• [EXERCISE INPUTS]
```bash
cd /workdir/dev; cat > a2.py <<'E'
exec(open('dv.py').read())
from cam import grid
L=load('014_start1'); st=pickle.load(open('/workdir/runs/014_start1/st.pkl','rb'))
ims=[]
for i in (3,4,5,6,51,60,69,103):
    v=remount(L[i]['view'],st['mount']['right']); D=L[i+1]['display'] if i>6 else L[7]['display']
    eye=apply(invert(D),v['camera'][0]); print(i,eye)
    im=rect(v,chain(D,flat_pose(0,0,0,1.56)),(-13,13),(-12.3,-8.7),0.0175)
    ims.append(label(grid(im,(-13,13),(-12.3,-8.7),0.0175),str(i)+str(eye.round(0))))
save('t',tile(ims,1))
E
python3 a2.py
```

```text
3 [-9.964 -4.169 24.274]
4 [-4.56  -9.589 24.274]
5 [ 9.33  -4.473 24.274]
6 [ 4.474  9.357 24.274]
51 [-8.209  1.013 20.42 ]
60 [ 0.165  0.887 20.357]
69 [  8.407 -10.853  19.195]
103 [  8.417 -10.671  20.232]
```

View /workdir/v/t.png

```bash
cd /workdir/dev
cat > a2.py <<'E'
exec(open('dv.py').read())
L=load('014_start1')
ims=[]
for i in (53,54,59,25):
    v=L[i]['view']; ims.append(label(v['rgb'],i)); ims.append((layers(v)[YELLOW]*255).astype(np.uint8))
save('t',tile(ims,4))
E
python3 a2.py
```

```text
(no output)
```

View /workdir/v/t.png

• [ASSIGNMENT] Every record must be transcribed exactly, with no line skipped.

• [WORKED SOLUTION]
```bash
cd /workdir/dev; cat > a2.py <<'E'
exec(open('dv.py').read())
from cam import grid
L=load('014_start1'); st=pickle.load(open('/workdir/runs/014_start1/st.pkl','rb'))
ims=[]
for i in (3,4,5,6,51,60,69,103):
    v=remount(L[i]['view'],st['mount']['right']); D=L[i+1]['display'] if i>6 else L[7]['display']
    eye=apply(invert(D),v['camera'][0]); print(i,eye)
    im=rect(v,chain(D,flat_pose(0,0,0,1.56)),(-13,13),(-12.3,-8.7),0.0175)
    ims.append(label(grid(im,(-13,13),(-12.3,-8.7),0.0175),str(i)+str(eye.round(0))))
save('t',tile(ims,1))
E
python3 a2.py
```

```text
3 [-9.964 -4.169 24.274]
4 [-4.56  -9.589 24.274]
5 [ 9.33  -4.473 24.274]
6 [ 4.474  9.357 24.274]
51 [-8.209  1.013 20.42 ]
60 [ 0.165  0.887 20.357]
69 [  8.407 -10.853  19.195]
103 [  8.417 -10.671  20.232]
```

View /workdir/v/t.png

```bash
cd /workdir/dev
cat > a2.py <<'E'
exec(open('dv.py').read())
L=load('014_start1')
ims=[]
for i in (53,54,59,25):
    v=L[i]['view']; ims.append(label(v['rgb'],i)); ims.append((layers(v)[YELLOW]*255).astype(np.uint8))
save('t',tile(ims,4))
E
python3 a2.py
```

```text
(no output)
```

View /workdir/v/t.png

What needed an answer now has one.